|
The Doctor's Office
...Years of high impact aerobics and fashionably
high heels have turned my upper back into a spasming tangle of muscles.
I am in daily pain.
I try stretching every morning. I try lying on my floor with a large
wooden ball under my back, pressing my muscles into it until they
release. I soak in hot baths filled with Epsom salts. No change.
I stop lifting weights. I take to lying in bed with a hot water
bottle under my back. I do this even in the summer. My vertebrae
are chunks of rock candy, grinding against each other as I try to
arch backwards. I can make my whole spine crackle in a series of
small interior explosions merely by lifting my arms over my head.
I decide to take my back to the hospital. Western
medicine for me, please.
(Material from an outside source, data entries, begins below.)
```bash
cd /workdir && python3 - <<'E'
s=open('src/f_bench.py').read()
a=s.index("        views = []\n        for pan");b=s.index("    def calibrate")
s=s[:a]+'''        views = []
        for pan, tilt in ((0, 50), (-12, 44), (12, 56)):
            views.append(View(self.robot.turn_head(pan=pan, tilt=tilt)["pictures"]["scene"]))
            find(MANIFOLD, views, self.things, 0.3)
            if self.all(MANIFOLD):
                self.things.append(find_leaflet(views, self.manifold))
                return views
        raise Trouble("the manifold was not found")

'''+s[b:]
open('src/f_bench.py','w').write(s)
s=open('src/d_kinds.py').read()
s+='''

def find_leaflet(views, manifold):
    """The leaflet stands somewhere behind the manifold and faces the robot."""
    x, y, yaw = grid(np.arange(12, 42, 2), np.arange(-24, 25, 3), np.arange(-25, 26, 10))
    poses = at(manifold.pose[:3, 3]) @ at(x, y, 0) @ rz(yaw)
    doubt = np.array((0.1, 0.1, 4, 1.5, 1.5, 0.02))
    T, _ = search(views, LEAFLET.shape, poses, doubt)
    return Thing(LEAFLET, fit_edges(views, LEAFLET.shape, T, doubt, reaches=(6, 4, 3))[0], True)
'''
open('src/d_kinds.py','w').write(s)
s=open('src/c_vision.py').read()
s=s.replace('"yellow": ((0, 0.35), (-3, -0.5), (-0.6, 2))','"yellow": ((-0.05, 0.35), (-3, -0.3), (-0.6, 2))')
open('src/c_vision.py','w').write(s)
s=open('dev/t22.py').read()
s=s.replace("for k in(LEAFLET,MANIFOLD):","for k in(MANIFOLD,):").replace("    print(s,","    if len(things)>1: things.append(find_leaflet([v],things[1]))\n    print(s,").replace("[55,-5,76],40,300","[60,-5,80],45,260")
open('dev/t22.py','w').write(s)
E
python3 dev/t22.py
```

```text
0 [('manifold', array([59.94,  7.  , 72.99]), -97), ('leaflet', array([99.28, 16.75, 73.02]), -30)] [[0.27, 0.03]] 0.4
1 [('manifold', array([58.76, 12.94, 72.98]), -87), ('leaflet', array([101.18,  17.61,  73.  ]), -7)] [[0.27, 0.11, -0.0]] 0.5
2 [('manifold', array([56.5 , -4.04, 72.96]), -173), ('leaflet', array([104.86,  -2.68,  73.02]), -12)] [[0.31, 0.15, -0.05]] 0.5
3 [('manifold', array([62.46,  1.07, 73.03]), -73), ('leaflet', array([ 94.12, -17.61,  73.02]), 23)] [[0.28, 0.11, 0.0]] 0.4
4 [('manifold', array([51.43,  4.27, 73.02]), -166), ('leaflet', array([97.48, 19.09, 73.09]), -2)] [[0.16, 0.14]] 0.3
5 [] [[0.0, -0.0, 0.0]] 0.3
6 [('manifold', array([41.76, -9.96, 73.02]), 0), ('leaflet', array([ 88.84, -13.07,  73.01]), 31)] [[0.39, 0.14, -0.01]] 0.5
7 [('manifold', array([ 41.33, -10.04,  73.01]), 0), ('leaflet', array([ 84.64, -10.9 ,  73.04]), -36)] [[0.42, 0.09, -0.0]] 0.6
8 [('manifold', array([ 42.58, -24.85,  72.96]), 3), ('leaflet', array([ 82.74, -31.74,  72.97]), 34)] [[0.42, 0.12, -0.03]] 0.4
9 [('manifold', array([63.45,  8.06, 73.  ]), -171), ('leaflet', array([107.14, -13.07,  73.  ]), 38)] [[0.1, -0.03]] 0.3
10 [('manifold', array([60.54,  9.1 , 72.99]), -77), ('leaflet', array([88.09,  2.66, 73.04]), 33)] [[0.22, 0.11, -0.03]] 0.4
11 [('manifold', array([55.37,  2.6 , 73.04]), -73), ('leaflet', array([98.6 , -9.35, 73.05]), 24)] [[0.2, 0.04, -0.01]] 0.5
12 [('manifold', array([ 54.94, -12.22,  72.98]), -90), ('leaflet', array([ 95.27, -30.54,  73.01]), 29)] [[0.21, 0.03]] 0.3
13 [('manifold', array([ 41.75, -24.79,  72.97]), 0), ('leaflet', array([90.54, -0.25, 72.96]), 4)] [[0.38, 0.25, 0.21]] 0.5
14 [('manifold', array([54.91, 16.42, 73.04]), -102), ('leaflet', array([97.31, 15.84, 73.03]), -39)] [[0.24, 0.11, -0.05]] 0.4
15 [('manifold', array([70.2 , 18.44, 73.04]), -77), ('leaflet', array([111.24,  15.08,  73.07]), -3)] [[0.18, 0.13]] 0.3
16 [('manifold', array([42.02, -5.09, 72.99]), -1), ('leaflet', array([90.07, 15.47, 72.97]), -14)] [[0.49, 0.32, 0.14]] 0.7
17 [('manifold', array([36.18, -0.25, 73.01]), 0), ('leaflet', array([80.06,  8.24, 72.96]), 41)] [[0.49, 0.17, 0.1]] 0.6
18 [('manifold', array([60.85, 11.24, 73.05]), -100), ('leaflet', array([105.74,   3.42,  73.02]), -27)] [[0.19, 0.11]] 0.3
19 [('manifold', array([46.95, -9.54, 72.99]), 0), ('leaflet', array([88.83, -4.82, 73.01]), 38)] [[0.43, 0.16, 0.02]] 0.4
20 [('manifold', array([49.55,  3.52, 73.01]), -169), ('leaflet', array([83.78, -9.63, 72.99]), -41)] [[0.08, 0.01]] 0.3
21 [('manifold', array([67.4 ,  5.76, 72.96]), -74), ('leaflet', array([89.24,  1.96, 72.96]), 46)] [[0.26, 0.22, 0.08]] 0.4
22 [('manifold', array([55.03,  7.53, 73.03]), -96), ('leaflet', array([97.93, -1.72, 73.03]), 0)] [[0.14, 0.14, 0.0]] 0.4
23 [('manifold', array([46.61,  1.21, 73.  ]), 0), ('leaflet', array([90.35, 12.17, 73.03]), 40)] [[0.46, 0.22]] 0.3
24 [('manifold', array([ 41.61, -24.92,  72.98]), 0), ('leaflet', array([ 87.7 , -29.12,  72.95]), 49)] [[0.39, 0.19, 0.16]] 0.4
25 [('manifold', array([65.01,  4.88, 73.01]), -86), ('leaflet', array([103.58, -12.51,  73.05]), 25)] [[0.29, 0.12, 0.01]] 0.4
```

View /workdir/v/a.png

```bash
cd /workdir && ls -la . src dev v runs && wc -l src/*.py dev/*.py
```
White coats and years of training, sterile
gloves and plaques on the wall. Maybe I can get some painkillers.
My doctor, a balding man with stubby, strong
hands, has a terrier who is dying. His wife calls while I'm sitting
on his table, and he talks to her for ten minutes about whether
to put the dog down or keep it alive when it is suffering so. They
don't come to a decision. Hanging up the phone, he is visibly upset,
and returns to the examination table unsure of what I've come to
see him about. I am a little embarrassed to recall him to my aches
and pains when a faithful terrier is so near extinction, but I tell
him about my back again. He presses my shoulders here and there.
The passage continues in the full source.